The Resurrection still works that way.  It doesn't stand alone and is not meant to stand alone.  In fact, we count until what's next.  That's because Jesus fulfilled something which in turn leads to something further.  Here's the deal.

Here's a recap of what we saw in the last few posts.  When God told Moses to tell Pharaoh to let his people go from slavery, it wasn't about human rights or dignity or anything else, it was so that his people may worship him, so that he could give them the Law, and so that in turn they may take the Promised Land.

All of that happened.  It's recorded in the Hebrew Bible, which you may know as the Old Testament, specifically in the Law, or Torah, which is the first five books, and more specifically, in Exodus, the second of those five.  And also in the Law, God commanded three great festivals to commemorate each of these, the liberation from slavery (Pesach, or Passover), the giving of the Law (Shavuot), and the journey to the Promised Land (Sukkoth).  That's in Exodus too, with a recap in the book that itself is a recap of the Law, Deuteronomy.  That's what the word means, from the Greek, deuteros nomos. second, as in copy of or repeat of, the law.  The three festivals are called the Shalosh Regalim.

However, God's Law was not able to be fulfilled. So great is human sin that it could not be fulfilled, even when the Law was given not to all mankind but only to a special people, who were called out from mankind to receive it to in turn be a light to other peoples. In this we, all people, are shown our sin, our utter inability to attain to God even when he shows us exactly how to do it and doesn't even ask all of us to do it.

But, there is Good News. Having been shown our sin, God shows us our saviour, and not only that, becomes a man to be that Saviour himself! And in this man, Jesus, he did the whole thing himself because we couldn't.  First, he transformed the Passover sacrifice of a lamb, that marks the exodus from physical slavery, into the passing over from the slavery of sin, by the body and blood of the Lamb of God, which is Jesus himself.  We celebrate that on Maundy Thursday.  Then that body and blood was sacrificed at Calvary.  We celebrate that on Good Friday.  Then, God ratified all this and brought it to-gether in the resurrection Jesus from the dead.  We celebrate that on Pascha, aka Easter.
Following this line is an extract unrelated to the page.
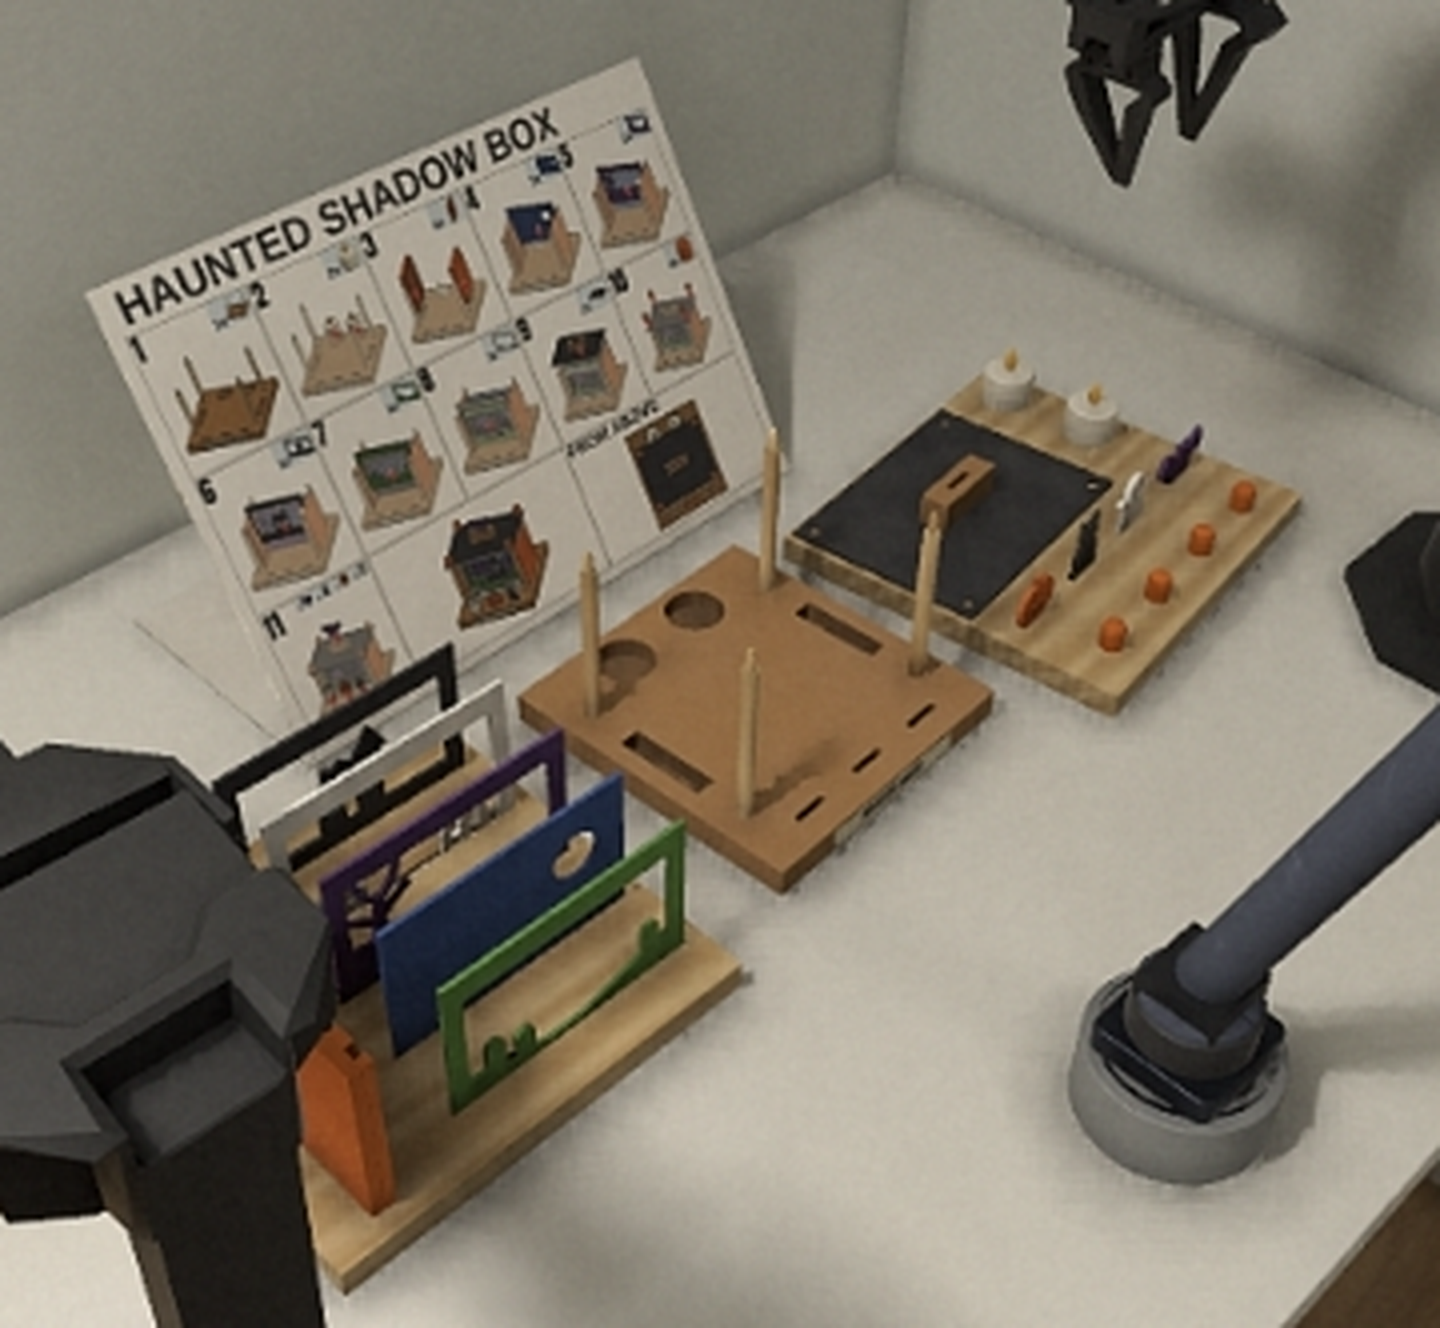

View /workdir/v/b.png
It doesn't stop there.  Just as Passover lead to the giving of the Law, so "Easter" leads to the giving of the Holy Ghost.  It goes like this:  in the Law of Moses God commanded a ritual counting of the fifty days between the celebration of Passover and the celebration of the giving of the Law, called Shavuot or Pentecost.

Wait, what?  Isn't Pentecost just a Christian deal, the "birthday of the church" and all that?  No, it's not.  "Pentecost" is a later name, derived from the Greek for "fiftieth", for Shavout, the feast of the giving of the Law at Sinai fifty days after Passover.  That's why in the Acts of the Apostles in the Bible it speaks of all the people being in town; they were there for what they thought would be that year's Pentecost.  But instead, just as Jesus transformed Passover into the giving of himself, God counts the days and will transform Pentecost into the giving of the Spirit!  So the church similarly counts and rejoices in "Easter" for fifty days until it celebrates the giving of the Law fulfilled and transformed into the giving of the Holy Ghost!
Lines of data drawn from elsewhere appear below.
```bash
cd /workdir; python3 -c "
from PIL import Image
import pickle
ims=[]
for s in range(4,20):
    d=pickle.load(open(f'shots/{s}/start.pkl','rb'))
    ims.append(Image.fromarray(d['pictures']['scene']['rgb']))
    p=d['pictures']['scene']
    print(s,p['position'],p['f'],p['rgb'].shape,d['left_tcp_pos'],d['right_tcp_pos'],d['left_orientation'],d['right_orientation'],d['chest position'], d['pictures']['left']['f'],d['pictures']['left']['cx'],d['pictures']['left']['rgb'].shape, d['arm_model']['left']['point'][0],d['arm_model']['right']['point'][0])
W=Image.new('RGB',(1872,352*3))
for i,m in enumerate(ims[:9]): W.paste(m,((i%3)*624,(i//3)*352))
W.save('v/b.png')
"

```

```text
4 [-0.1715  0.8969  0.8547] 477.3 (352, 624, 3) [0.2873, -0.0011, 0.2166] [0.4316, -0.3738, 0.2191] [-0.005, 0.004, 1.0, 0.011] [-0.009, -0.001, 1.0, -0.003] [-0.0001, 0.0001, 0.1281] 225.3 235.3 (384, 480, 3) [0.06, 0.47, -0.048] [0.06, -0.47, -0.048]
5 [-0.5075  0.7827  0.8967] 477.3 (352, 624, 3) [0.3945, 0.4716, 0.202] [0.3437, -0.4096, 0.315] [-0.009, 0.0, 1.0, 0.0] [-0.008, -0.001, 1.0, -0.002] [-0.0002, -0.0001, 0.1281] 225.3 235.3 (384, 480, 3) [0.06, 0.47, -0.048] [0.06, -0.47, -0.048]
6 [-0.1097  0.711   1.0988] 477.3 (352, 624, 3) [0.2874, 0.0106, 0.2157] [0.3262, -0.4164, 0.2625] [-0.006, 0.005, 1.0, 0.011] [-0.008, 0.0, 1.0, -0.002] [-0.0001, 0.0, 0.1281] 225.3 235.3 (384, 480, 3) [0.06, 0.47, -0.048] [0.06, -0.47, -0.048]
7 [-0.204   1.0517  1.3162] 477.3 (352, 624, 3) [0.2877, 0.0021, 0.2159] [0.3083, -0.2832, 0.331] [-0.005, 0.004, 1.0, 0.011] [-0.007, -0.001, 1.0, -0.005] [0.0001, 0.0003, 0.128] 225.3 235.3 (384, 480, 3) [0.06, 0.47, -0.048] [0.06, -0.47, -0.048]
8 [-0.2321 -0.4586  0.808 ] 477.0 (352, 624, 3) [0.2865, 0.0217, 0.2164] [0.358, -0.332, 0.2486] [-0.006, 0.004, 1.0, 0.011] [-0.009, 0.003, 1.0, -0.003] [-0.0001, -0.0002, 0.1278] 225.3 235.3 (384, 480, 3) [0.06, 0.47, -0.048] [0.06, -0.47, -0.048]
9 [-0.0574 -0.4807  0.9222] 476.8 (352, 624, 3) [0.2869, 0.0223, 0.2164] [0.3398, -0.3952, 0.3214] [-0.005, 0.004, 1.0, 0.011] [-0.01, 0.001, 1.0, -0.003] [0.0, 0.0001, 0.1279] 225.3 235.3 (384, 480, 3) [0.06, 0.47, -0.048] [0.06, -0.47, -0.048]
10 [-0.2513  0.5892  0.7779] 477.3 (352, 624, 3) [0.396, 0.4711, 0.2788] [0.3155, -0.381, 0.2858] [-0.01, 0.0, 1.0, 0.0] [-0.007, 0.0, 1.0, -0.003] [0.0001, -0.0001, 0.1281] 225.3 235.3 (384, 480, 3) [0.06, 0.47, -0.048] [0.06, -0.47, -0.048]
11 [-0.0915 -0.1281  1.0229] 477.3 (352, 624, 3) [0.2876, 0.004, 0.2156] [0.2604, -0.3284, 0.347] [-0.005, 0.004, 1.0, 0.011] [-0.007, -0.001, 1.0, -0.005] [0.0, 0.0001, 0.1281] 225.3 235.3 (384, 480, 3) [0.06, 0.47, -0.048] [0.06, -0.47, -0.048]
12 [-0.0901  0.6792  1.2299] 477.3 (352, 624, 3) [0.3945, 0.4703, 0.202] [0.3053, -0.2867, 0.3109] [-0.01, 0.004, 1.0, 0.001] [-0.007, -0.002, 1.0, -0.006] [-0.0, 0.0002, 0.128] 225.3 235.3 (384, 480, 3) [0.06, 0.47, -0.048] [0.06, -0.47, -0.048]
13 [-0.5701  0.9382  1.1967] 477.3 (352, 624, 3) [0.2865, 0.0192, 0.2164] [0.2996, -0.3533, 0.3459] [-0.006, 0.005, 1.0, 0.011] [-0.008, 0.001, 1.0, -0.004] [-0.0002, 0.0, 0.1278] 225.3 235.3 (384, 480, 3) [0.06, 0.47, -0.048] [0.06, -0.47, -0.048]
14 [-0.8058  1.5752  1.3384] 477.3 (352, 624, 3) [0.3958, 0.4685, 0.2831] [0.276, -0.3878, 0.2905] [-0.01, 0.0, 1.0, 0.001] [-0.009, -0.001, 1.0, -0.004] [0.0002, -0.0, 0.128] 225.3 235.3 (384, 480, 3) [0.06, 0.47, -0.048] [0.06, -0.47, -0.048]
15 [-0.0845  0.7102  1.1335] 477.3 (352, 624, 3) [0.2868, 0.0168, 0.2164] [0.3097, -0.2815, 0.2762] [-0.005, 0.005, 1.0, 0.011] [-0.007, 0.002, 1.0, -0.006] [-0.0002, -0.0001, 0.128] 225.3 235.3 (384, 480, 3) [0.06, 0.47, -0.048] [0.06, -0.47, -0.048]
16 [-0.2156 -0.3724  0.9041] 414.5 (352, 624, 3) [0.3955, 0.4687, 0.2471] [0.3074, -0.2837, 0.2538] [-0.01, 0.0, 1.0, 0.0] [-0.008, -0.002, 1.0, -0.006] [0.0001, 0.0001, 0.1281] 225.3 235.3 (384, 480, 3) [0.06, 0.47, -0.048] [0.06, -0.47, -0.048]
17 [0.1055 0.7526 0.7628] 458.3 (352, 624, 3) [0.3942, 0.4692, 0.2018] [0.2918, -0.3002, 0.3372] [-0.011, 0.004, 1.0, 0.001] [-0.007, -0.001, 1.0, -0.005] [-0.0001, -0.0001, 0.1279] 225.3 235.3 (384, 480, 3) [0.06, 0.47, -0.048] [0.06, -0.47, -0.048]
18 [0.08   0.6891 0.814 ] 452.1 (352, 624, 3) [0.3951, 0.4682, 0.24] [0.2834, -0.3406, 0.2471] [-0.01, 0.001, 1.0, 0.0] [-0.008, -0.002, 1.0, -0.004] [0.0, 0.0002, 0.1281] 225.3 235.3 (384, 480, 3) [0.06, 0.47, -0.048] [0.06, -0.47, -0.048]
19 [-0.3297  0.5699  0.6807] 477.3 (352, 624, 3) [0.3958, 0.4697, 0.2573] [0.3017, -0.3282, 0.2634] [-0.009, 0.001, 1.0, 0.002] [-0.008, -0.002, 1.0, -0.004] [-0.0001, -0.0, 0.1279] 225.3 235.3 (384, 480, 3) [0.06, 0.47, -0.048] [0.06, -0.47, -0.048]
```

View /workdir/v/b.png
That counting from Passover to Shavuot is called the Counting of the Omer in the Law.  OK, what's an omer?  It's not a thing, it's a unit of measure, and is sometimes translated as "sheaf".  OK, sheaf of what?  Barley, that's what.  It was offered in the Temple, the first, but not the last, fruits of harvest.  Just as God did not deliver the Israelites from Egypt and then say "OK I got you out, I'm done, you're on your own from here" but got them out to give them the Law and begin the journey to the Promised Land, so the fulfillment of this in the Passover sacrifice of the Lamb Jesus doesn't just leave us on our own from there but leads to something more.

The Old Testament sacrifice that ends the count, before celebrating the giving of the Law, is wheat, a little better grade of stuff than basic barley.  So with the fulfillment.  The transformed and fulfilled Counting of the Omer, counting from the transformed Passover with Jesus the risen Lamb of God to what will be the transformed and fulfilled Pentecost, is called Paschaltide.

In Latin, this is called Quinquagesima.  Hey wait, didn't we have Quinquagesima in Lent?  Yes we did, and now there's another one, a different one, which has the same name because the time frame, 50 days, is the same.  The Lenten one is distinguished from this one as Quinquagesima penitentiae, penitential fiftieth day, and this one is called Quinquagesima paschalis, paschal fiftieth, or even more tellingly, Quinquagesima laetitiae, joyful Quinquagesima!  Thus, the joy and celebration of "Easter" is not one day, but fifty days leading right up to the gift of the Holy Ghost! We could call it the Easterly Joytime! In fact, in German, they do -- die österliche Freudenzeit.

This joytime has several Sundays. The first is the Feast of the Resurrection of Our Lord itself. There are three seasons in the church year in which the Sundays have "nicknames" taken from the first word or two in Latin, called the incipit, meaning "it begins" in Latin, of their Introits. Paschaltide is the third of them, Advent and Lent are the other two. Here are the traditional Introits, Collects (the prayer that collects the thoughts for the day) and Bible readings for them.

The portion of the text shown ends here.